Listened to Svetlanov's 1991 recording of this work - Nikolai Myaskovsky's sixth symphony in E♭ minor, opus 23, from around 1922 - which (the recording) was broadcast on a syndicated program out of Chicago (Henry Fogel's Collector's Corner) awhile back and released first on Russian Disc, then on Olympia (a now defunct British label). A description of the work and its history can be found
here, and a review of Svetlanov's recording
here (OCD 736 - Olympia Compact Disc, not Obsessive-Compulsive Disorder). One of the more often recorded works by this less known 20th-century Polish-born, Russian-trained, Soviet composer - I count five recordings:
- Kirill Kondrashin's,
- Robert Stankovsky's (which I have, and will talk about),
- Veronica Dudarova (she did well by other works of this composer but I haven't heard this one...),
- this one! and
- Neeme Järvi's, the most recent one.
(See also a comparative review
here!)
This is Myaskovsky's only symphony to use voices, with a brief choral part in the finale, and Svetlanov's recording omits the chorus entirely (I believe that's actually an option, but only taken by his recording so far. The part can be sung in Latin or in Russian, the poem is "As the soul leaves the body".) Stankovsky's uses Latin. I gather the others use Russian.
So...
I wrote a
runthrough of the symphonies and other works by this composer that I knew, years ago (gyah, when
was that?... 1994 or so that I finished the first draft I think.) - adding to it occasionally and for awhile as I encountered scores in libraries and recordings in stores. (Since Downes' recording of symphonies 5 and 9 - very, very recommendable, and one I definitely had bought before writing the sections on those works - came out around 1994, I'm guessing I wrote those parts around 1994 or a bit later, anyway. Contrary to what Amazon's contributor may say, while they're a bit brassy, especially the end of the 9th, the performers are not "the BBC Philharmonic Brass" by themselves!)
So to the point of my writing all this: with Stankovsky on Marco Polo- a label I often favor and often patronize in the business, not the other, sense :), the sixth symphony seemed generic, the major-mode finale more inevitable because the minor-mode first two movements seemed more play-acting, more gestural, less felt!... than in many another work by the composer (the third symphony with its painful funeral march close, the first and last of the string quartets, the second of his cello sonatas, just for examples...) Svetlanov makes me realize why "the audience wept" at the premiere of this symphony, and so while he does omit the chorus - whose entry, with themes heard earlier, at a climactic moment toward the end, while brief is important- there's more than enough reason to regret that this recording has left the market, anyway...

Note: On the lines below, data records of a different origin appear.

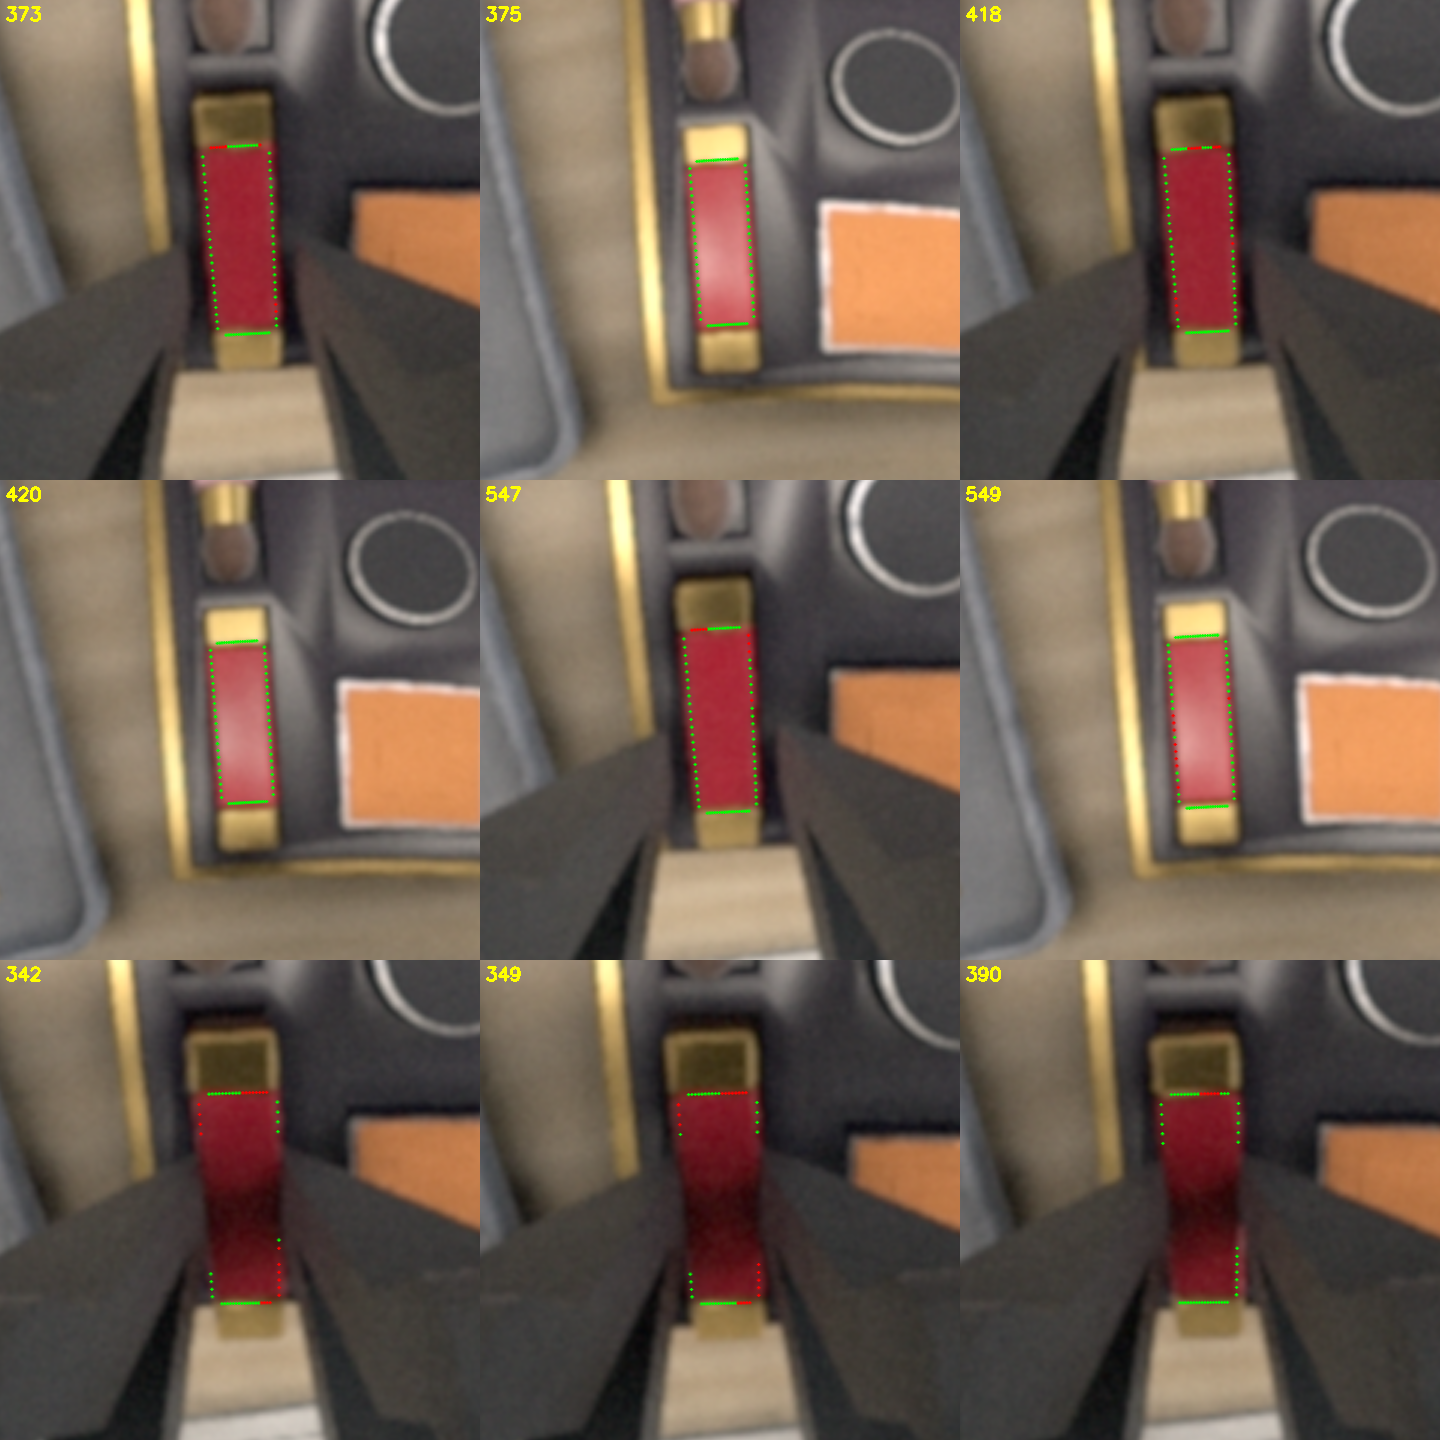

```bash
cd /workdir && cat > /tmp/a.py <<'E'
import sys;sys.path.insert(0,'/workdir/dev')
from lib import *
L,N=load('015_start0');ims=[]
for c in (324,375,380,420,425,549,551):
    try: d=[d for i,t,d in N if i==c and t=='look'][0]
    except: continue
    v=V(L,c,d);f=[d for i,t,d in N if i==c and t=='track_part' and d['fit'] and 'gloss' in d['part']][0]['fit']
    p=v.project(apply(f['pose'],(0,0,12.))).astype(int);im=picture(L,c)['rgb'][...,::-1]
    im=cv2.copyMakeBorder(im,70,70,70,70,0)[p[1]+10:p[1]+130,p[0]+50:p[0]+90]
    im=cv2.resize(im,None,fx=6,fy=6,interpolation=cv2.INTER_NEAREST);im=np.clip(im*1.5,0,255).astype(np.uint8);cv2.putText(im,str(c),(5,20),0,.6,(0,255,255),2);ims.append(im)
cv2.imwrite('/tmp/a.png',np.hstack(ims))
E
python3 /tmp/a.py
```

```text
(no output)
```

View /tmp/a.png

(I do hope to hear Järvi's, described as the one recording now available that really is "in the running" against it... and especially because it is available, and Svetlanov's now isn't, though a company Regis is reissuing some of Olympia's stock, so it might be again? They've already reissued some Myaskovsky piano CDs played by Murray McLachlan, which I have in their "original incarnation" and recommend.)